Abstract. This paper describes our experience with the design and implementation of a distributed debugger for C/PVM programs within the scope of the SEPP and HPCTI Copernicus projects. These projects aimed at the development of an integrated parallel software engineering environment based on a high-level graphical parallel programming model (GRAPNEL) and a set of associated tools supporting graphical edition, compilation, simulated and real parallel execution, testing, debugging, performance monitoring, mapping, and load balancing. We discuss how the development of the debugging tool was strongly influenced by the requirements posed by other tools in the environment, namely support for high-level graphical debugging of GRAPNEL programs, and support for the integration of static and dynamic analysis tools. We describe the functionalities of the DDBG debugger and its internal architecture, and discuss its integration with two separate tools in the SEPP/HPCTI environment: the GRED graphical editor for GRAPNEL programs, and the STEPS testing tool for C/PVM programs.

 

Integrated static and dynamic analysis of PVM programs with STEPS

H. Krawczyk, B. Wiszniewski, P. Kuzora, M. Neyman, J. Proficz

Abstract. STEPS is a tool for structural testing of parallel software.

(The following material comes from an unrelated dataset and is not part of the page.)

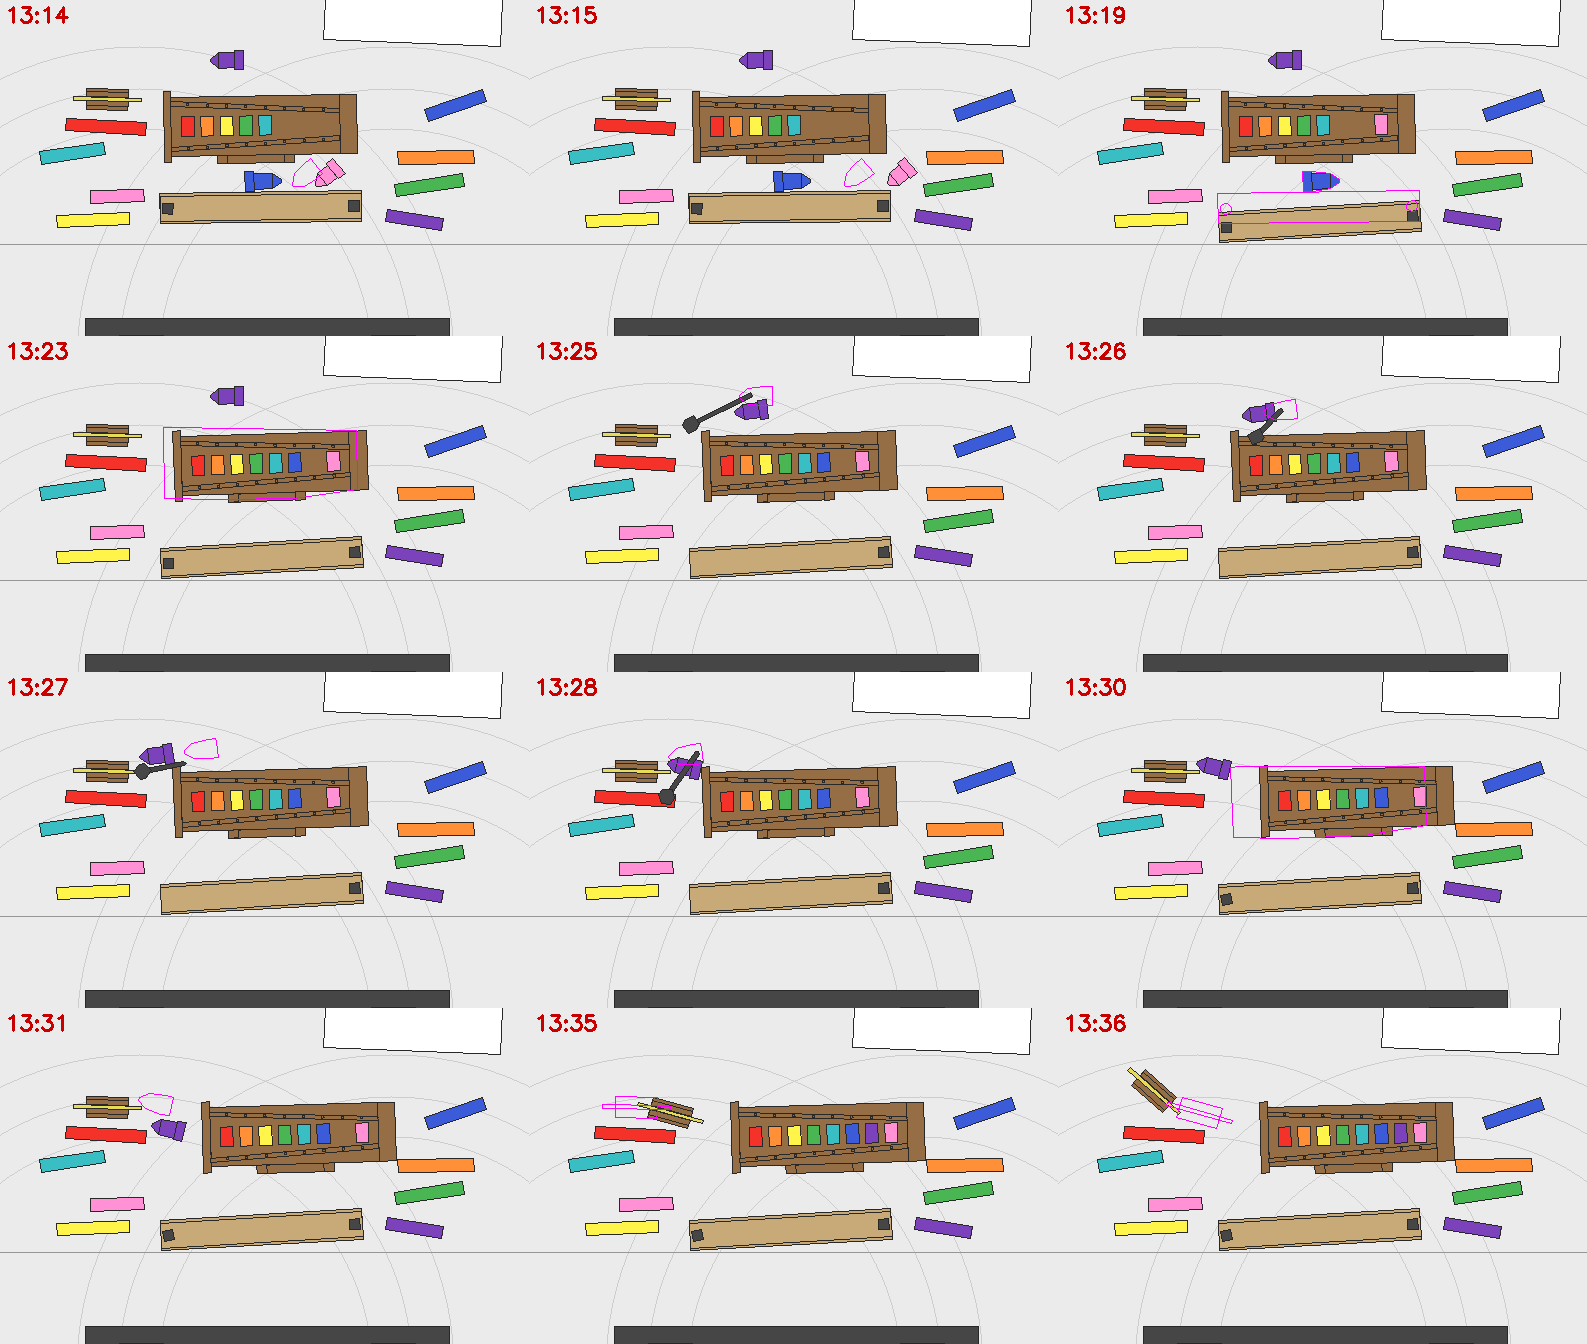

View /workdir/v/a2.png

It incorporates static and dynamic tools and provides a visual interface to ease the process of finding errors in processes running in parallel.  Input data to this tool are C programs with inter-process communication implemented with standard PVM library calls. The version of the tool described in this paper has been tested on Sun Microsystem machines running Solaris 2.4 and 2.5 operating systems.  STEPS works under X-Windows graphical environment and uses Motif user interface.

 

Performance prediction of PARALLEL systems by simulation

E. Luque, R. Suppi, T. Margalef, J. Sorribes, P. Hernández, E. César, M. Serrano, C. Ortet, F. Cores, J. Falguera

Abstract. The simulation of parallel systems is an alternative approach to classical parallel system programming. This simulation provides performance prediction results that allow the reduction of parallel program development time-scale. Simulation requires accurate models of the parallel program, parallel architecture and all real characteristics of the parallel system. This paper describes a simulation environment of parallel systems that is included in a parallel  programming environment in order to facilitate the parallel programming cycle of the user.

 

Hybrid approach  to task allocation in distributed systems

L. Hluchý, M. Dobrucký, J. Astaloš

Abstract. This paper describes the hybrid approach to task allocation in distributed systems by using problem solving methods of the artificial intelligence. For static mapping the objective function is used to evaluate the optimality of the allocation of a task graph onto a processor graph. Together with our optimization method also augmented simulated annealing and heuristic move exchange methods in distributed form are implemented.  For dynamic task allocation the semidistributed approach was designed based on the division of processor network topology into independent and symmetric spheres. Distributed static mapping (DSM) and  dynamic load balancing (DLB) tools are controlled by user window interface. DSM and DLB tools are integrated together with software monitor (PG_PVM) in the graphical GRAPNEL environment.

 

Mapping and dynamic load-balancing strategies for parallel programming

A. Ripoll, M.A. Senar, A. Cortés, E. Luque

Abstract. A fundamental issue affecting the performance of a parallel application running on message-passing parallel system is the assignment of tasks to processors in order to achieve the minimum completion time.  Tools for static and dynamic task assignment can be considered complementary: static mapping tools compute an initial assignment of tasks on processors while dynamic load balancing tools are used at execution time. In this paper, we present a compilation-time two-stage mapping strategy (denoted as CREMA: Clustering and Reassignment-based Mapping Algorithm) used for efficiently mapping arbitrary programs (modelled as TIGs: Task Interaction Graph) onto message-passing parallel systems with any topology. Moreover, we also present a new fully distributed dynamic load balancing algorithm (denoted as DASUD: Diffusion Algorithm Searching Unbalanced Domains) for load balancing among the processors of an arbitrary interconnected network of processors. We include a description of both strategies and the results obtained in their respective evaluation.

 

Solving the task scheduling problem using a parallel genetic algorithm implemented with GRADE

T. Kalinowski

Abstract. In this paper, we present a task-scheduling heuristic, based on parallel genetic algorithm (PGA). The algorithm schedules parallel programs, represented as directed acyclic graphs (DAGs), onto multi-processor systems with dynamic interconnection networks (DINs) taking into account inter-processor communication cost, link contention and changes of inter-processor connections. The proposed solution combines two methods: list scheduling which is used for constructing schedules  and genetic algorithms which drives exploration of the search space for the list algorithm. The parallel genetic algorithm has been implemented on a cluster of workstations in the GRADE environment.

 

Extending GRADE towards explicit process SYNCHRONISATION in parallel programs

M. Tudruj, P. Kacsuk

Abstract.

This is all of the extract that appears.